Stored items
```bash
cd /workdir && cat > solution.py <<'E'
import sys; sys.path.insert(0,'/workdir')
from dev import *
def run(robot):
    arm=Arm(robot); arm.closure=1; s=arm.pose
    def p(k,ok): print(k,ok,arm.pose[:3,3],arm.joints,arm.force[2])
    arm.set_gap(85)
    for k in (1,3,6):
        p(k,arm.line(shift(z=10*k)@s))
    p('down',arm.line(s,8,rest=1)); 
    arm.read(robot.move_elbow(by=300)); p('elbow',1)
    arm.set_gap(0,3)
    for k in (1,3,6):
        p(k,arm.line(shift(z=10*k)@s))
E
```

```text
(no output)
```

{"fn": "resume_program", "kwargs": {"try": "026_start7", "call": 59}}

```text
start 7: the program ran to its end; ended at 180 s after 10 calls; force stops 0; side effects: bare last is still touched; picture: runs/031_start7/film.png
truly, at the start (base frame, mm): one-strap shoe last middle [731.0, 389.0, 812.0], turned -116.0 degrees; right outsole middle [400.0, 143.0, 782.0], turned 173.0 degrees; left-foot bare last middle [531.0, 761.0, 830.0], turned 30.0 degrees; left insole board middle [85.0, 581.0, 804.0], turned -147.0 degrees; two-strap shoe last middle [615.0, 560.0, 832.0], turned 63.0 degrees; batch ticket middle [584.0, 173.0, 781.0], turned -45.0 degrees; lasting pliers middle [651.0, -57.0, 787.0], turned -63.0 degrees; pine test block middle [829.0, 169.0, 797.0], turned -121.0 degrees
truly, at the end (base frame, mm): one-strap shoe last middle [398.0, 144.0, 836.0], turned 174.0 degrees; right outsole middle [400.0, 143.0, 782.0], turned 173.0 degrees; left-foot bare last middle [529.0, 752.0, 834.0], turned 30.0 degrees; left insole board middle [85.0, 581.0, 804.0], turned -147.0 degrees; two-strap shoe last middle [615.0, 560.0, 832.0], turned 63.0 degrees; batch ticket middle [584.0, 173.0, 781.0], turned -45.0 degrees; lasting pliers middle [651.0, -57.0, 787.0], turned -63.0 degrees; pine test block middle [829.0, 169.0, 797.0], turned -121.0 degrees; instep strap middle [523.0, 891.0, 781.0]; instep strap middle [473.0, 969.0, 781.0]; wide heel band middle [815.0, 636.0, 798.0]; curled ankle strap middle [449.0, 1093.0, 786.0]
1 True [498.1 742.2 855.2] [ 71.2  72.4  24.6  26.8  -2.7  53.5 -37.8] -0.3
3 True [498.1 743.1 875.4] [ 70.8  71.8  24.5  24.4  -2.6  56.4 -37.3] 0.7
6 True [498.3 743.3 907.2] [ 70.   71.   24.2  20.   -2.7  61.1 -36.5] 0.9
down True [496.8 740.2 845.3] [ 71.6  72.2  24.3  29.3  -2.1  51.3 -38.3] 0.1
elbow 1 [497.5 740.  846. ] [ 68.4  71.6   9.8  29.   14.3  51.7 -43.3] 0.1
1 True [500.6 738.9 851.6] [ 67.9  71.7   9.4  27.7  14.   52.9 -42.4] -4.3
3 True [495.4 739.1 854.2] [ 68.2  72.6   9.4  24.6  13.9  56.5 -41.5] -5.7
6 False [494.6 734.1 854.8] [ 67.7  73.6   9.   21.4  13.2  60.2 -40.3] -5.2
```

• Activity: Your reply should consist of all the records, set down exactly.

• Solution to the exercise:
```bash
cd /workdir && cat > solution.py <<'E'
import sys; sys.path.insert(0,'/workdir')
from dev import *
def run(robot):
    arm=Arm(robot); arm.closure=1; s=arm.pose
    def p(k,ok): print(k,ok,arm.pose[:3,3],arm.joints,arm.force[2])
    arm.set_gap(85)
    for k in (1,3,6):
        p(k,arm.line(shift(z=10*k)@s))
    p('down',arm.line(s,8,rest=1)); 
    arm.read(robot.move_elbow(by=300)); p('elbow',1)
    arm.set_gap(0,3)
    for k in (1,3,6):
        p(k,arm.line(shift(z=10*k)@s))
E
```

```text
(no output)
```

{"fn": "resume_program", "kwargs": {"try": "026_start7", "call": 59}}

```text
start 7: the program ran to its end; ended at 180 s after 10 calls; force stops 0; side effects: bare last is still touched; picture: runs/031_start7/film.png
truly, at the start (base frame, mm): one-strap shoe last middle [731.0, 389.0, 812.0], turned -116.0 degrees; right outsole middle [400.0, 143.0, 782.0], turned 173.0 degrees; left-foot bare last middle [531.0, 761.0, 830.0], turned 30.0 degrees; left insole board middle [85.0, 581.0, 804.0], turned -147.0 degrees; two-strap shoe last middle [615.0, 560.0, 832.0], turned 63.0 degrees; batch ticket middle [584.0, 173.0, 781.0], turned -45.0 degrees; lasting pliers middle [651.0, -57.0, 787.0], turned -63.0 degrees; pine test block middle [829.0, 169.0, 797.0], turned -121.0 degrees
truly, at the end (base frame, mm): one-strap shoe last middle [398.0, 144.0, 836.0], turned 174.0 degrees; right outsole middle [400.0, 143.0, 782.0], turned 173.0 degrees; left-foot bare last middle [529.0, 752.0, 834.0], turned 30.0 degrees; left insole board middle [85.0, 581.0, 804.0], turned -147.0 degrees; two-strap shoe last middle [615.0, 560.0, 832.0], turned 63.0 degrees; batch ticket middle [584.0, 173.0, 781.0], turned -45.0 degrees; lasting pliers middle [651.0, -57.0, 787.0], turned -63.0 degrees; pine test block middle [829.0, 169.0, 797.0], turned -121.0 degrees; instep strap middle [523.0, 891.0, 781.0]; instep strap middle [473.0, 969.0, 781.0]; wide heel band middle [815.0, 636.0, 798.0]; curled ankle strap middle [449.0, 1093.0, 786.0]
1 True [498.1 742.2 855.2] [ 71.2  72.4  24.6  26.8  -2.7  53.5 -37.8] -0.3
3 True [498.1 743.1 875.4] [ 70.8  71.8  24.5  24.4  -2.6  56.4 -37.3] 0.7
6 True [498.3 743.3 907.2] [ 70.   71.   24.2  20.   -2.7  61.1 -36.5] 0.9
down True [496.8 740.2 845.3] [ 71.6  72.2  24.3  29.3  -2.1  51.3 -38.3] 0.1
elbow 1 [497.5 740.  846. ] [ 68.4  71.6   9.8  29.   14.3  51.7 -43.3] 0.1
1 True [500.6 738.9 851.6] [ 67.9  71.7   9.4  27.7  14.   52.9 -42.4] -4.3
3 True [495.4 739.1 854.2] [ 68.2  72.6   9.4  24.6  13.9  56.5 -41.5] -5.7
6 False [494.6 734.1 854.8] [ 67.7  73.6   9.   21.4  13.2  60.2 -40.3] -5.2
```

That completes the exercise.